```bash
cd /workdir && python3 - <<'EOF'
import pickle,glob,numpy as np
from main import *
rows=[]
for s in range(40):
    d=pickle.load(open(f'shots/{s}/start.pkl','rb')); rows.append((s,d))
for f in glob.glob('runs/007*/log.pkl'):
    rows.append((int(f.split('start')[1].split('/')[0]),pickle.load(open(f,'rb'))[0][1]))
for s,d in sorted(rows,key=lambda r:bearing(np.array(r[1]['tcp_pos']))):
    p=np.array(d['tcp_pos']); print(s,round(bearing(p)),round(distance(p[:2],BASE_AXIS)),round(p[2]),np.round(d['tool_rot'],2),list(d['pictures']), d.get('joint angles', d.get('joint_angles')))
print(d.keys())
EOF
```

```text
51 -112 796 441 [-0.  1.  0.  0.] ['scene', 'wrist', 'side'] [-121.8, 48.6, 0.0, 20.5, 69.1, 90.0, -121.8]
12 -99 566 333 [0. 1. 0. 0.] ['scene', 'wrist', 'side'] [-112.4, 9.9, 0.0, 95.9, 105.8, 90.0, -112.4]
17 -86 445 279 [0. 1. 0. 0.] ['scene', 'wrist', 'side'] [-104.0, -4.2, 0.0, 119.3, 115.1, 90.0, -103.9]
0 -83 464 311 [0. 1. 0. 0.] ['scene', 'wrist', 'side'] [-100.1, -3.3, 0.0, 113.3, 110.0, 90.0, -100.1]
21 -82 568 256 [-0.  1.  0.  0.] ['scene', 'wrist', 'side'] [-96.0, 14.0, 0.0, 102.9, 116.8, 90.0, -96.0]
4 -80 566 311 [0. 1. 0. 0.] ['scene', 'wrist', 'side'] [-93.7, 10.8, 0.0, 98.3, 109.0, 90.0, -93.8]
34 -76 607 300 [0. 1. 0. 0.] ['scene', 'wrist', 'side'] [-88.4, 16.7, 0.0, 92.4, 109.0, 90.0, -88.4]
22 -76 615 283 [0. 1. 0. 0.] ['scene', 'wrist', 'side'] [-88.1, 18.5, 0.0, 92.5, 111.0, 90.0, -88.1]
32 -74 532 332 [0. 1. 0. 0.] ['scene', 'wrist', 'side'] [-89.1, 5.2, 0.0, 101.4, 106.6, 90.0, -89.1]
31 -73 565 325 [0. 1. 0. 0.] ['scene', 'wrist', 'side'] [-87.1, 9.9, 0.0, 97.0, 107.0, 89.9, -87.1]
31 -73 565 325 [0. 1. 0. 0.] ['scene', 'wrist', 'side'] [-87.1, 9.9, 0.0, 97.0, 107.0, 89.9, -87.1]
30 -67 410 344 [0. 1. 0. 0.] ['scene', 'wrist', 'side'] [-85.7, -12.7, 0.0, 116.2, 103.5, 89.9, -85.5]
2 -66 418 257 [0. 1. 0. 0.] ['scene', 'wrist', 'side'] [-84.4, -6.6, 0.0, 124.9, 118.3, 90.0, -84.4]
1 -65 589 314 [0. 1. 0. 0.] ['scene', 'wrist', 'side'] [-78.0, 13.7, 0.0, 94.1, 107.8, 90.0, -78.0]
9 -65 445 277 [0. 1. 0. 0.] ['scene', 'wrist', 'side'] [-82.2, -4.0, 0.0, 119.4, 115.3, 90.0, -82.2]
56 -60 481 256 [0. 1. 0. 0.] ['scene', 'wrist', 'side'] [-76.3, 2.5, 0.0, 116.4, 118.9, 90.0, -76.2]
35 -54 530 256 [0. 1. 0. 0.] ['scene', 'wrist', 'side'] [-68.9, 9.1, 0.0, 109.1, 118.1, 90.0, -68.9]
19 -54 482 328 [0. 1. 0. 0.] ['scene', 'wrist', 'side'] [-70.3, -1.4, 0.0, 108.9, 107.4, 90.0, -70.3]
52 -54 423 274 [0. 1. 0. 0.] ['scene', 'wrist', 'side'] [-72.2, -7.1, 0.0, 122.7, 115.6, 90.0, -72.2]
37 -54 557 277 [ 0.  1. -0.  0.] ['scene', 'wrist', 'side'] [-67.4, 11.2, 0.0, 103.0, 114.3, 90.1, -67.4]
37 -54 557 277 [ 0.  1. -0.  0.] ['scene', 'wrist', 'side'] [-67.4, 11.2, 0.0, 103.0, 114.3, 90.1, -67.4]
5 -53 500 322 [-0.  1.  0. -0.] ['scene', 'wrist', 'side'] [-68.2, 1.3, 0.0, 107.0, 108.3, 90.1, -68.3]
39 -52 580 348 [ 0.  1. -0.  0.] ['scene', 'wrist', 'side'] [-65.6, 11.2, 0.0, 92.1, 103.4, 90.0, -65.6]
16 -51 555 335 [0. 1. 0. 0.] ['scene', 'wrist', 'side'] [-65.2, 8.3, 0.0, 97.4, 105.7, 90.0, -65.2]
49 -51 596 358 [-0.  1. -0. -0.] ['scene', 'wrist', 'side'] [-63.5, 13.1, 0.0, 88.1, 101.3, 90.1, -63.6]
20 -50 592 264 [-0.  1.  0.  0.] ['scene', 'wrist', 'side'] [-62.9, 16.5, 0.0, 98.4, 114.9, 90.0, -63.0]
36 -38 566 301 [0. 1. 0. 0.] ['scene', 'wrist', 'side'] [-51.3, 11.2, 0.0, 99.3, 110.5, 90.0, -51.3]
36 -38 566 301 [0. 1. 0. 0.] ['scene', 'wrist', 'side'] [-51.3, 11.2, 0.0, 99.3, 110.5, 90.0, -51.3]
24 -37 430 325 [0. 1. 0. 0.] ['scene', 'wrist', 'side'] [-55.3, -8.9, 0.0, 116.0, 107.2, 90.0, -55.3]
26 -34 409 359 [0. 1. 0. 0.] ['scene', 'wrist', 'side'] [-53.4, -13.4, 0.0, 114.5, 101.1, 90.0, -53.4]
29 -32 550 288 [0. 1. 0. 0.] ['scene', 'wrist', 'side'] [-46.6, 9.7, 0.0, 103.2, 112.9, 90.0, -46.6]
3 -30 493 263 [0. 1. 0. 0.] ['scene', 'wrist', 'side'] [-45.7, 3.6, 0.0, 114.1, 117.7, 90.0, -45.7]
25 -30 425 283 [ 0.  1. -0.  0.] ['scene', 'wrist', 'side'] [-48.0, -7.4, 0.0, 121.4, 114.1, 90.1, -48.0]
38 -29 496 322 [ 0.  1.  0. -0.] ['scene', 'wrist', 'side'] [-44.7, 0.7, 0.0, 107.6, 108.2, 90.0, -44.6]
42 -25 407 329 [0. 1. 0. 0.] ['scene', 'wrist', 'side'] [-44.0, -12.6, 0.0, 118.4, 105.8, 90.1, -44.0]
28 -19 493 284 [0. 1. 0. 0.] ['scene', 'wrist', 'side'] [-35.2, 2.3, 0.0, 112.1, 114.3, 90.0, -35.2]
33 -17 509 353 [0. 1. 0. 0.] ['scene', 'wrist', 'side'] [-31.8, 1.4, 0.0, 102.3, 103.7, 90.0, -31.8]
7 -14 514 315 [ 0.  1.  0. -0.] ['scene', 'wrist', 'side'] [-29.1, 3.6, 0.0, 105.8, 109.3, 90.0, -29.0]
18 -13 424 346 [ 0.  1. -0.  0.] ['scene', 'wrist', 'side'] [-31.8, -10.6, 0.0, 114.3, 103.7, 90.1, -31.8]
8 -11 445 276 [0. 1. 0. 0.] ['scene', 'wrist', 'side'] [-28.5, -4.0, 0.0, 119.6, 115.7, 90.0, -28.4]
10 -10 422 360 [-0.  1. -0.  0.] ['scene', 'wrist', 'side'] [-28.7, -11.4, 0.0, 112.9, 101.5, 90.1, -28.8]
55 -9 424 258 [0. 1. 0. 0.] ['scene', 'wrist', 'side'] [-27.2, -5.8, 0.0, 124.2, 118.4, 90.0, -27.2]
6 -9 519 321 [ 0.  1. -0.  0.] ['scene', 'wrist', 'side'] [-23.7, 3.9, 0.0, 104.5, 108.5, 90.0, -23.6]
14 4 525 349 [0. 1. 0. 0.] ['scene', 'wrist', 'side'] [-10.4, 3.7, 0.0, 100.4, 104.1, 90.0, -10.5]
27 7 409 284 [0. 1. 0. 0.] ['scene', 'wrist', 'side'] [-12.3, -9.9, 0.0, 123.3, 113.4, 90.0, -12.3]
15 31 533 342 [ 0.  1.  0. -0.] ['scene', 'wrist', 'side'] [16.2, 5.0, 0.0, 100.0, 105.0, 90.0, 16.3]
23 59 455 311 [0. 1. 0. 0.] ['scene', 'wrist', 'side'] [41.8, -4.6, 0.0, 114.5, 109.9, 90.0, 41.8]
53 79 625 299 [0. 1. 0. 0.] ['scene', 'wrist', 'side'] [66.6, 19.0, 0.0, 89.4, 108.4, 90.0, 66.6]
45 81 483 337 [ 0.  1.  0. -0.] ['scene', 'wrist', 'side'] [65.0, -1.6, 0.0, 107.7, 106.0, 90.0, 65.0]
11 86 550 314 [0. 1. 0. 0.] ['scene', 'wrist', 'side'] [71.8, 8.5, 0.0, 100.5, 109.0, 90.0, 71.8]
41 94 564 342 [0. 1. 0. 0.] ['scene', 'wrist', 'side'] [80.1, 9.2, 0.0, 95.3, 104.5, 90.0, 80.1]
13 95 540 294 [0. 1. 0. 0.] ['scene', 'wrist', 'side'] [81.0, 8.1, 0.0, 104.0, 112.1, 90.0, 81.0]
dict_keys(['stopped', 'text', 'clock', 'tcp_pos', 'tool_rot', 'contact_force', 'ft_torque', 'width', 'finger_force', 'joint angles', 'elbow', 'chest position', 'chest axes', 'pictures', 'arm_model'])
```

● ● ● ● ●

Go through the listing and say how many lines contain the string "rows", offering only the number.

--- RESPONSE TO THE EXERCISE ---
4